Tips on the mental approach to golf
Start every shot with "I can do that”
Not everyone has the natural ability or the inner drive to become a PGA touring professional. Everyone, however, has the ability to discipline his or her mind to become a better golfer. The mental approach to golf is equally important as the physical skills, but the mental approach to the game is usually overlooked. Here are five tips that can help all golfers discipline their minds.
1. Ignore the mechanical swing thoughts. One of my friends constantly tells me, "Swing the club.” When stepping up to the tee, you should not be thinking about swing mechanics. Remember the saying "paralysis by analysis." The driving range is the place to concentrate on weight shift, back swing, follow-through and other fundamentals.

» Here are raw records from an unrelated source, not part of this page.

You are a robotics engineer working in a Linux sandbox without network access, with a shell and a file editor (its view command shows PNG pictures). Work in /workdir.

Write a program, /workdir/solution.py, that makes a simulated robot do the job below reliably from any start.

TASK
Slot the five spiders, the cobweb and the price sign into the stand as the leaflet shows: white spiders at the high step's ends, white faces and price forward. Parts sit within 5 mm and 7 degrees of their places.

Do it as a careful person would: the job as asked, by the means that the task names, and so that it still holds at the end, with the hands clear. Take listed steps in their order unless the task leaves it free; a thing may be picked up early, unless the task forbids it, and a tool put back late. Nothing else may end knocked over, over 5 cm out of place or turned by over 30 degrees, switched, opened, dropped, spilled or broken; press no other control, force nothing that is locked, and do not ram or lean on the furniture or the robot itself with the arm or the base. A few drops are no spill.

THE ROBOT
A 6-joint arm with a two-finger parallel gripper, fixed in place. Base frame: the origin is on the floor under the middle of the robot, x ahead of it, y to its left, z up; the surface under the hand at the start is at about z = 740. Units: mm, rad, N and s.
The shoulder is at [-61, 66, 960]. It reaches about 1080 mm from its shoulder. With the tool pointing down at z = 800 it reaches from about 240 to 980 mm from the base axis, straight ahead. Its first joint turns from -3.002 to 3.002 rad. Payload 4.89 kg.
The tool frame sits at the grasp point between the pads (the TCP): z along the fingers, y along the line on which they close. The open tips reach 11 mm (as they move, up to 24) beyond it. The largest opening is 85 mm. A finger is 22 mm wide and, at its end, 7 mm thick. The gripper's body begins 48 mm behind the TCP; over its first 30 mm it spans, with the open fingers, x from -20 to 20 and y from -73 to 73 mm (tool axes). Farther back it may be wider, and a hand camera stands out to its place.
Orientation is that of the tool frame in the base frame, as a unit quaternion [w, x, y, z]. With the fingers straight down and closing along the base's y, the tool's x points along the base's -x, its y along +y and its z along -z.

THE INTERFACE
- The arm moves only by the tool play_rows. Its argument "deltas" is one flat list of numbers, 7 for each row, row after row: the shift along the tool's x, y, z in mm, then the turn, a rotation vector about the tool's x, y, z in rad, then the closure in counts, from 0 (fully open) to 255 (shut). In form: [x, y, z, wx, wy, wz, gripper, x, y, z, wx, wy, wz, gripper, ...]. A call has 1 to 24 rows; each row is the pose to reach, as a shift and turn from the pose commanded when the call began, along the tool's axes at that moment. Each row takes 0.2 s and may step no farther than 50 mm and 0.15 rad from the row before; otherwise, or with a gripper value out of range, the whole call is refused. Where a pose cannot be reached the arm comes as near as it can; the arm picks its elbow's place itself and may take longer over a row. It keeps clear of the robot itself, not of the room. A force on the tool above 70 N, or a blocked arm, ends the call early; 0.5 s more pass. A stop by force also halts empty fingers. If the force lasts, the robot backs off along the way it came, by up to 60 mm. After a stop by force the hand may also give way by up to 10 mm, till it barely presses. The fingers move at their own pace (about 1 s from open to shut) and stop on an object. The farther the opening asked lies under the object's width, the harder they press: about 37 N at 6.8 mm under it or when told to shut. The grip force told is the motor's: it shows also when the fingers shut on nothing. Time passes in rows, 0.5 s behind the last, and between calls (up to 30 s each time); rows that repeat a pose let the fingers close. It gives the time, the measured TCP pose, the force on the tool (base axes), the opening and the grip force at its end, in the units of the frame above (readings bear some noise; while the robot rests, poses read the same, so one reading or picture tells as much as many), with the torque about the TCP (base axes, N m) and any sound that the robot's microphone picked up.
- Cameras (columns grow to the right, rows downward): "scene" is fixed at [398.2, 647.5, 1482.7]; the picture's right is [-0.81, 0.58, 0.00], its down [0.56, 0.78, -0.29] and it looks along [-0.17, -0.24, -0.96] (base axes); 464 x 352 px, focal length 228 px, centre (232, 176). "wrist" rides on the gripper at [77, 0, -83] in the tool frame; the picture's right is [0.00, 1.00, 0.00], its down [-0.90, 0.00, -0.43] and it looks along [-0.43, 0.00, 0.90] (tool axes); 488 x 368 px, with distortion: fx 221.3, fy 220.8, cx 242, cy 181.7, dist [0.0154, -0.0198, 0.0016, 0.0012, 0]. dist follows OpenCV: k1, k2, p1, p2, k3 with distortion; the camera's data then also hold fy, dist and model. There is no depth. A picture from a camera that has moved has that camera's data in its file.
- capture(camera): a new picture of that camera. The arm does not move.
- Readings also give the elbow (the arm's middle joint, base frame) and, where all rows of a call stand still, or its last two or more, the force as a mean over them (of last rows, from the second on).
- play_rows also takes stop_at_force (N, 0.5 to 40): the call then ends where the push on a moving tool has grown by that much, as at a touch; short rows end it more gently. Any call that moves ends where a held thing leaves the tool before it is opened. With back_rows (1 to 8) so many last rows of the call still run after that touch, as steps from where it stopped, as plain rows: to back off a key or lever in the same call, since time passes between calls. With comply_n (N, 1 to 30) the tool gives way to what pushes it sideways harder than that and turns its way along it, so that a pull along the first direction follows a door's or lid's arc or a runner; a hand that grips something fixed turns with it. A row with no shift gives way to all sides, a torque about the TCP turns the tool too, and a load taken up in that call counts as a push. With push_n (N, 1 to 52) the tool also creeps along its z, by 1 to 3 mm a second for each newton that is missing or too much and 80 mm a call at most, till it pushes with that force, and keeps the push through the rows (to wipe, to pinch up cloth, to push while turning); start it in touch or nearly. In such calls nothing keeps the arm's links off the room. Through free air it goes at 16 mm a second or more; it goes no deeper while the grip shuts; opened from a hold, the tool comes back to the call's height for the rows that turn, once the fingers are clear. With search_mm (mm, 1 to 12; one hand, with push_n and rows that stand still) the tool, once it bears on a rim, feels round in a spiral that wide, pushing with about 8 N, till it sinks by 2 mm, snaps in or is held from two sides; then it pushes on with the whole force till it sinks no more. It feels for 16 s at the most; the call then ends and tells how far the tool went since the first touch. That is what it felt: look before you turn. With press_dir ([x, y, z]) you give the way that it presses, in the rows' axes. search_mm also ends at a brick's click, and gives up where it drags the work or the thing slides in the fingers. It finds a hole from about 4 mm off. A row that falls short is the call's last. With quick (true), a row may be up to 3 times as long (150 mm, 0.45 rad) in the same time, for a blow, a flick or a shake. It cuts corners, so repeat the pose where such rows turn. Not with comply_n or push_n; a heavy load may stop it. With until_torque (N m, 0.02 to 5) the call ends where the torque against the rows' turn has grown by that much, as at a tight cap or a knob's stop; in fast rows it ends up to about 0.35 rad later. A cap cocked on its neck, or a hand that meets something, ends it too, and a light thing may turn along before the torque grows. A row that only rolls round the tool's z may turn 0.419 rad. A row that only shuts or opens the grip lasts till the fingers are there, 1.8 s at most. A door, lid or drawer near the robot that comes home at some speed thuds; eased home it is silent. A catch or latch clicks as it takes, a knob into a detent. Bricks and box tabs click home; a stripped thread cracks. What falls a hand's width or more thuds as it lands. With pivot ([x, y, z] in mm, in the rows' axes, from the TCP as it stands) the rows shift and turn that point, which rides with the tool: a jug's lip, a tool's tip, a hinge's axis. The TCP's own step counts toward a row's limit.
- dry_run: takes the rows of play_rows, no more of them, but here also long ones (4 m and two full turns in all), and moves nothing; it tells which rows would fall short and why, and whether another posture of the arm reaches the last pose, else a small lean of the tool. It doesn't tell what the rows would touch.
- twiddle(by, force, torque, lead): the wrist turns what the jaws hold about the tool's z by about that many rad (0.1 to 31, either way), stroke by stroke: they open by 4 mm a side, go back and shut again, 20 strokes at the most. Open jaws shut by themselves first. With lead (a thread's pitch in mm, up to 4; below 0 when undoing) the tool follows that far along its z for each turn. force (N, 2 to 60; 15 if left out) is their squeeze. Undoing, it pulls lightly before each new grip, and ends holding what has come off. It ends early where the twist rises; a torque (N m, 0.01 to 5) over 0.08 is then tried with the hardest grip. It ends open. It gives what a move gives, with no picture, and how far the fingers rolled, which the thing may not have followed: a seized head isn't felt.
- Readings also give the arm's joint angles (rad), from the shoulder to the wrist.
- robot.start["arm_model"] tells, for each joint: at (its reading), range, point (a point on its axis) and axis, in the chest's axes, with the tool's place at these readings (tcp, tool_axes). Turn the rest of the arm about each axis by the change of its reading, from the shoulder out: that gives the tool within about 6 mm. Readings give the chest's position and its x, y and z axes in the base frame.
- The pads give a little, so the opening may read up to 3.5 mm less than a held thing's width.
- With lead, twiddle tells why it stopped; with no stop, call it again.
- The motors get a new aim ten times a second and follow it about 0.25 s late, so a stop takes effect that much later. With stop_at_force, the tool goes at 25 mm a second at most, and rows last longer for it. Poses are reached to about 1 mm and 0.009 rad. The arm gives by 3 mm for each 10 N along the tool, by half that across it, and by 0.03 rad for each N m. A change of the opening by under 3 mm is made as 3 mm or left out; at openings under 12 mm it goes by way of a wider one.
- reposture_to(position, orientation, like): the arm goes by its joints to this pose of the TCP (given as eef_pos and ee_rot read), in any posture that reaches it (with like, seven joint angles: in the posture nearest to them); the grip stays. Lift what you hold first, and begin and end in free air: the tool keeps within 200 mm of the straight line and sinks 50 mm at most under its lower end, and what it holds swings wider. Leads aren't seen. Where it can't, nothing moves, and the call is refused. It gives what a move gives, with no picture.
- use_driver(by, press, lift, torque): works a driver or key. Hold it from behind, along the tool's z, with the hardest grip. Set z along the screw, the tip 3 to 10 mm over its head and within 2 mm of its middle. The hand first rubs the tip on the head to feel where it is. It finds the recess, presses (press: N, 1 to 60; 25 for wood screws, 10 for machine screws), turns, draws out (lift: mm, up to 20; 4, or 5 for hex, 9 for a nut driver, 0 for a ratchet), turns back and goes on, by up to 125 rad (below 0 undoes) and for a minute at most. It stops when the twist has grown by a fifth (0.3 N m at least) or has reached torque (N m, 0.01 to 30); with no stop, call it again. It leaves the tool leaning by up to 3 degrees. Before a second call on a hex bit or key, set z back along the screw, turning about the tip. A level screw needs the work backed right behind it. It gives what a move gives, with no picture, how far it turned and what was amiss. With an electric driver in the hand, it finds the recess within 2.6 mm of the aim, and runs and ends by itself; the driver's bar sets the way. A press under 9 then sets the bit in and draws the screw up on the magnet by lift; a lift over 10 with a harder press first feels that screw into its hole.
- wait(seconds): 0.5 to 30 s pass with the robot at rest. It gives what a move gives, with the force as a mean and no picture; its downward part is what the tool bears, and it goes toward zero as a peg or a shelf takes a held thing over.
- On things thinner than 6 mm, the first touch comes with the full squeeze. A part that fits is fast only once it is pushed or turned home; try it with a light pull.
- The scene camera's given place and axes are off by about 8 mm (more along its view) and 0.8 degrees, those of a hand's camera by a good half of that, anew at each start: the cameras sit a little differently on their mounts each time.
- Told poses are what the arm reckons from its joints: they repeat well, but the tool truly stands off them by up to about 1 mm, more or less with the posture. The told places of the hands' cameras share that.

On the golf course, the swing should be an automatic motion and more of a feeling than a thought process. Golfers can feel a good swing and need only repeat it over and over. Once you stand over a ball, reduce your thoughts to one or two basic ideas such as swinging through the ball and keeping your head down.
2. Play the shot you have and not the shot you want. After hitting a bad shot, many amateurs attempt a second shot that is even worse. It is called the "Tin Cup Syndrome," named after Roy McAvoy, the main character in the movie who always went for it. The rule is that if your recovery shot is harder than the shot that got you there, look for a safer way out of trouble. Professionals usually get out of trouble first and take their medicine with only a bogey. Recreational golfers often compound the problem with consecutive bad shots, resulting in a double or triple bogey.
3. Get the ball in the hole the easiest way possible. Recreational golfers try to hit for distance on every shot. For example, their goal is to reach the green in two on a par 5, but the second shot usually gets them into trouble. Professionals, on the other hand, pick and choose when to go for the flag and when to lay up. The term is called "course management."
There are many ways of making a par, and the scorecard does not care how you achieve it. In simple terms, think your way around the course and play the appropriate shot. That is why there are 14 clubs in the golf bag.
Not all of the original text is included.